Alguna ocasión, de niño, me entretuve persiguiendo palabras en un diccionario. Buscaba una, y luego buscaba una de las palabras que la definían, y una de las que definían a aquella. Alcanzado cierto punto en la sucesión, alcanzada una suerte de círculo, dejó de producirme entretenimiento y dio paso a una angustia hueca.
Mi cuerpo se apaga, y no me aflige una falta de fe.
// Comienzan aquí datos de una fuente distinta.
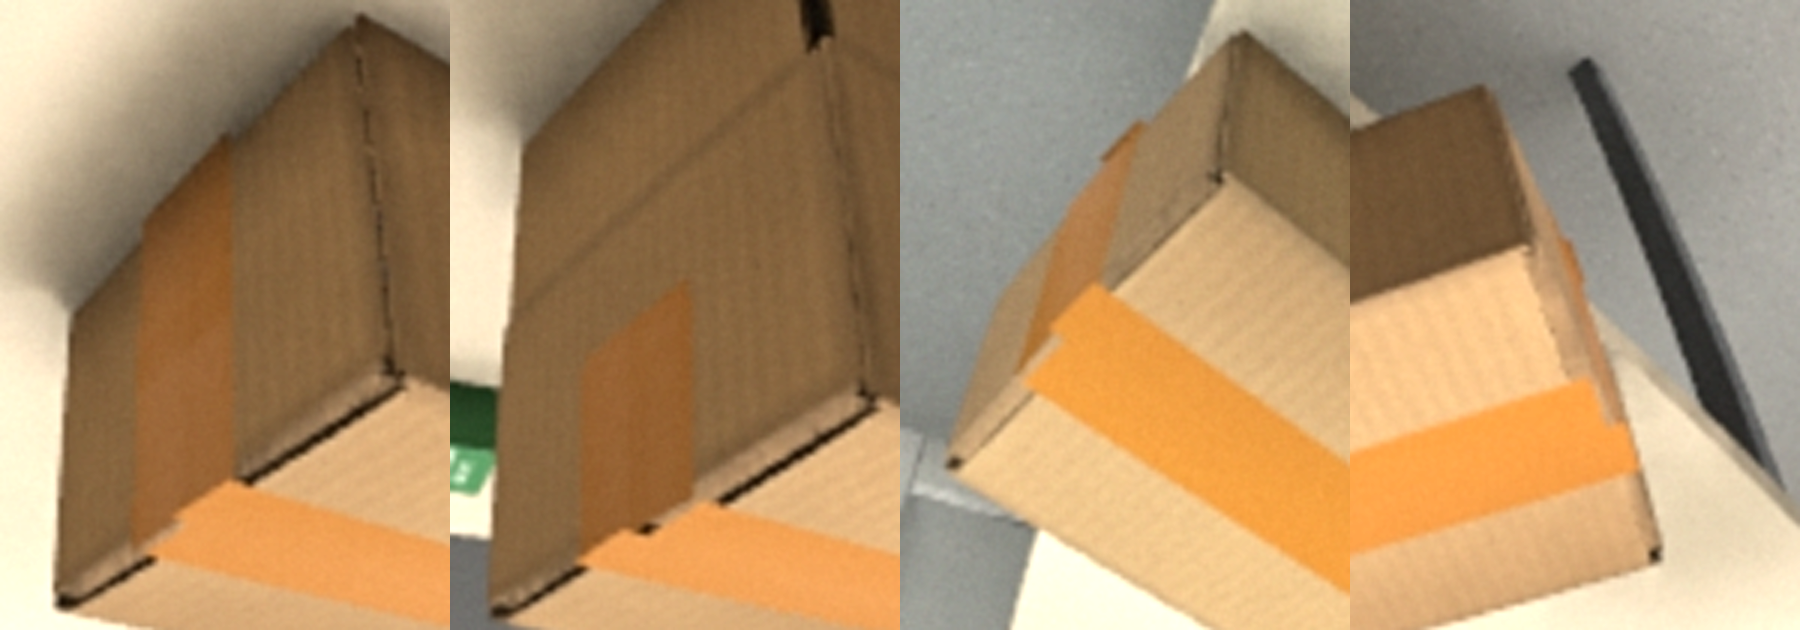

Al contrario, lo que temo es que mi alma siga para siempre el mismo camino en el que está perdida mi mente, el de los tiempos que se comen entre sí. Temo volver a vivir la vida, la mía y la de la humanidad, al revés, y de nuevo, sin fin. Dios me perdone: temo que mi alma sea eterna. Un vacío, un punto sin dimensión, sería mi descanso divino. Porque eterna es la línea que forma una circunferencia.
(Hallado en un sobre, junto con dos fotografías casi completamente quemadas, entre los efectos personales de Alexandre Saint-Yves, Marqués de Alveydre.)